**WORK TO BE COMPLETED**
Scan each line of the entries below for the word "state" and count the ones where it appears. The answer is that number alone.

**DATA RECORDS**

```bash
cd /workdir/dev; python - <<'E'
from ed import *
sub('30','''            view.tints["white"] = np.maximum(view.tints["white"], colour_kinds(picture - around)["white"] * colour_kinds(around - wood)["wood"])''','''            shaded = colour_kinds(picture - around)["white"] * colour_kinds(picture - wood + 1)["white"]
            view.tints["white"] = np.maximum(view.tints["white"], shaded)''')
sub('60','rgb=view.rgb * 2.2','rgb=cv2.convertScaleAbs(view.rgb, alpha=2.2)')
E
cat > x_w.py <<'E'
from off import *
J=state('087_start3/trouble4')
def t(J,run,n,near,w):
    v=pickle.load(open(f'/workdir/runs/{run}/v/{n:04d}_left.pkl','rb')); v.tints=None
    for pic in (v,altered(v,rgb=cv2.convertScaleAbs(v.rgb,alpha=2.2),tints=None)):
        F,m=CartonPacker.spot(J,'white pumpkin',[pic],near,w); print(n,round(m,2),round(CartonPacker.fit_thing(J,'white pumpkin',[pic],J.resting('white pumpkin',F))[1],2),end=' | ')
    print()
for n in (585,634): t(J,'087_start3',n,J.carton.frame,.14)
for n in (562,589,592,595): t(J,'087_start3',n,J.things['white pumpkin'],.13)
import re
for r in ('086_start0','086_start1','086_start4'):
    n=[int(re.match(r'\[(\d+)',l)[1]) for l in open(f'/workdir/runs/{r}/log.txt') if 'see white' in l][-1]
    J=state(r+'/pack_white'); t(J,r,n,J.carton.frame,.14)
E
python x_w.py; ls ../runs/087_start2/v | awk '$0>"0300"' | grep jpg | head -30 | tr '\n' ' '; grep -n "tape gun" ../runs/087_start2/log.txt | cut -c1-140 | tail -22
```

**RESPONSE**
2